Variations (Shiviti)

   I listened to Steven Reich’s You Are (Variations) (2004) on the way up to Syracuse yesterday. Its third track is entitled “Shiviti Ha’Shem L’negdi.” The phrase is translated in the King James as “I have set the Lord always before me” comes from Psalms 16:8. Alas, the new JPS translation translates “shiviti” as “I am ever mindful…” which obscures the idea and act of placing.

As for “Shiviti Ha’Shem L’negdi,” it is another Reich variation. Reich’s minimalist soundscapes are characterized by minimal loops of simple sounds building up into more intensified patterns based upon simple component pieces.
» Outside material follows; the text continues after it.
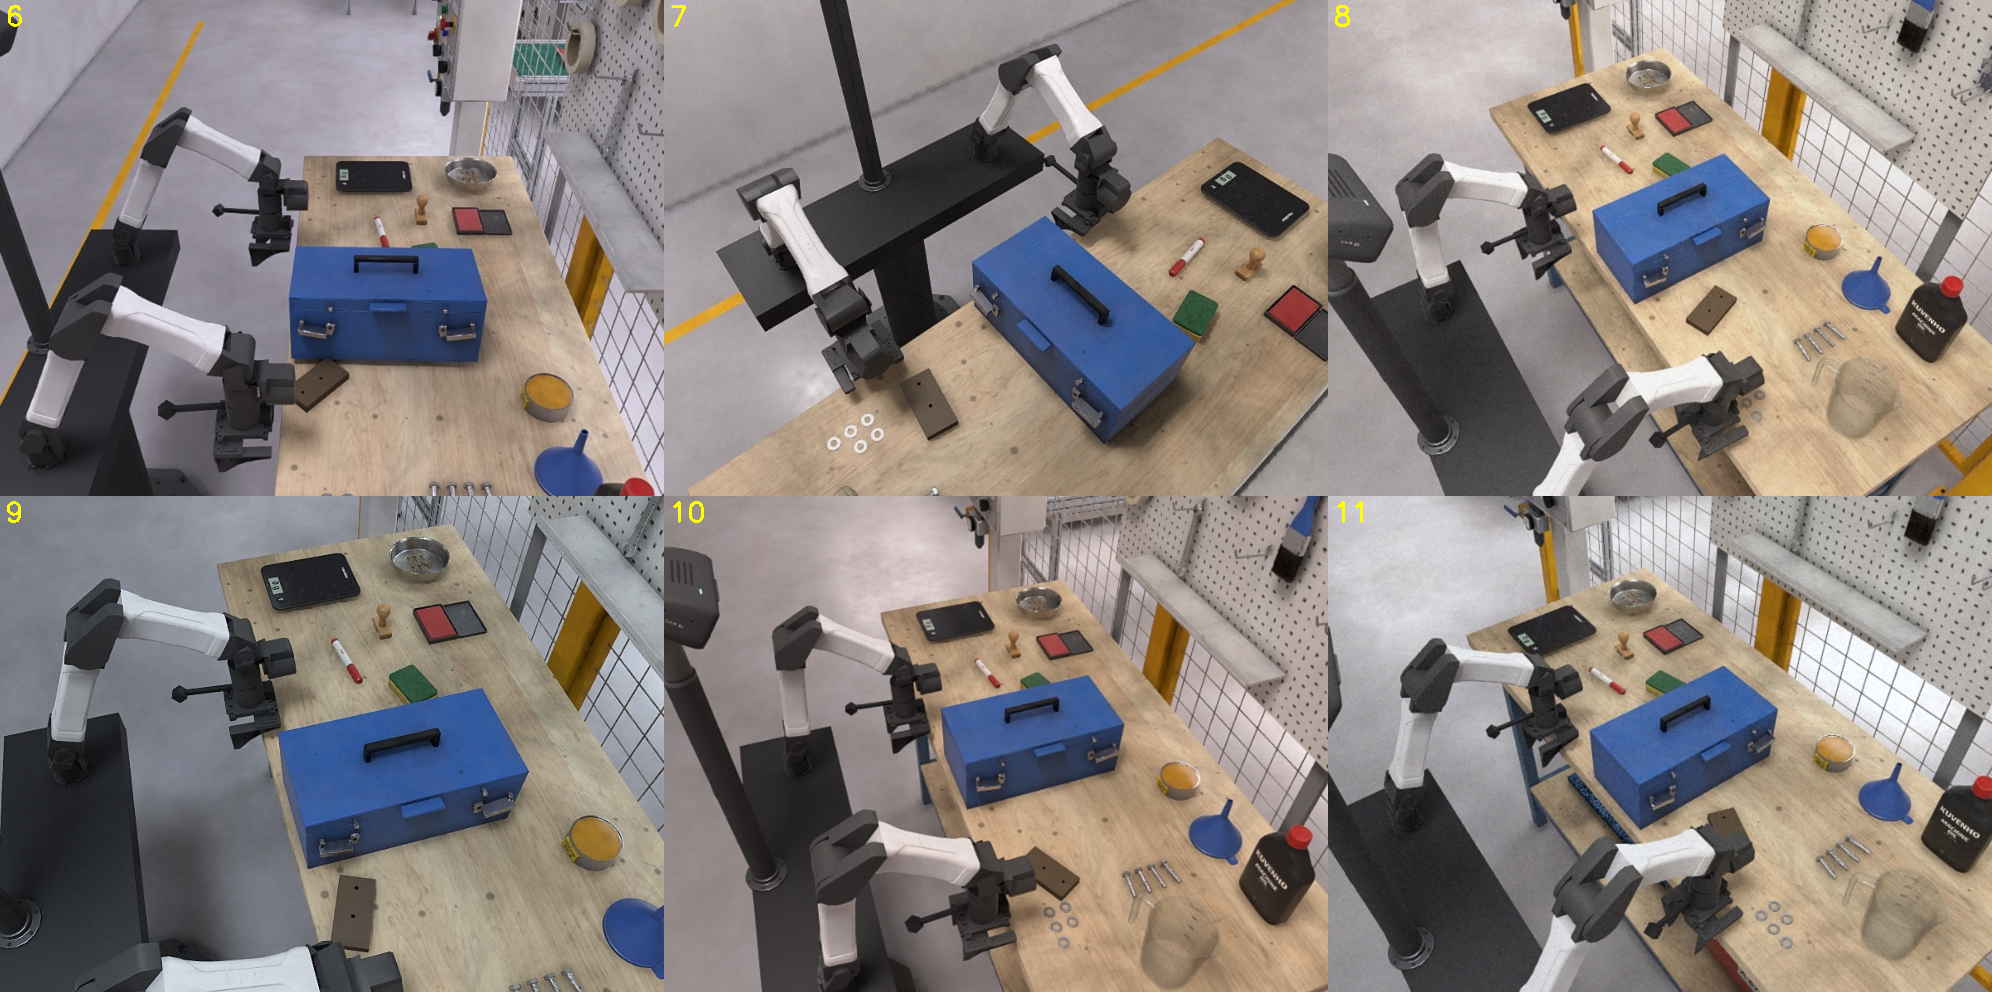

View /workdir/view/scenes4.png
He’s done it before with Hebrew verse in “Tehilim” (1981). I like this one better. The “Shiviti Variation” repeats minimalistic, electronic sound bands around a shorter, more simple Scriptural phrase. It does more with less.

What I find lovely about the scriptural poem is the way it lends and has lent itself to plastic, visual expression. Traditionally, the verse is inscribed onto decorative plaques for synagogue and home use, as a goad for mediation and protection against demons. The Tetragrammaton (the name YHWH) in large inky letters is the central focus of the plaque.It suggests how the idea and act of “placing God before me” forms into an “assemblage” moved by conceptual, acoustic, and visual characters.

I do not have the philological training or competence to decode the text iconographically and textually. But this I think I can safely say. Usually, one looks at a Shiviti plaque straight on. It’s a fairly simple, static frontal view from which you can step forward or backward.  In contrast the Reich piece sets the presence of God into an acoustic loop.

Listening to Reich’s “Variation” on a particularly serpentine, mountainous stretch of NY17 through the Poconos on a warm sunny morning in the dead of winter left me to consider an alternative visualization. The tempo is quick and excitable. The scriptural passage “setting God before me” shifted along a wide curve to the left, and then another wide curve right, back and forth for a couple of miles. The song places the name of God right there in front of you, along each bend in the way. If the song has to end, it’s only to echo.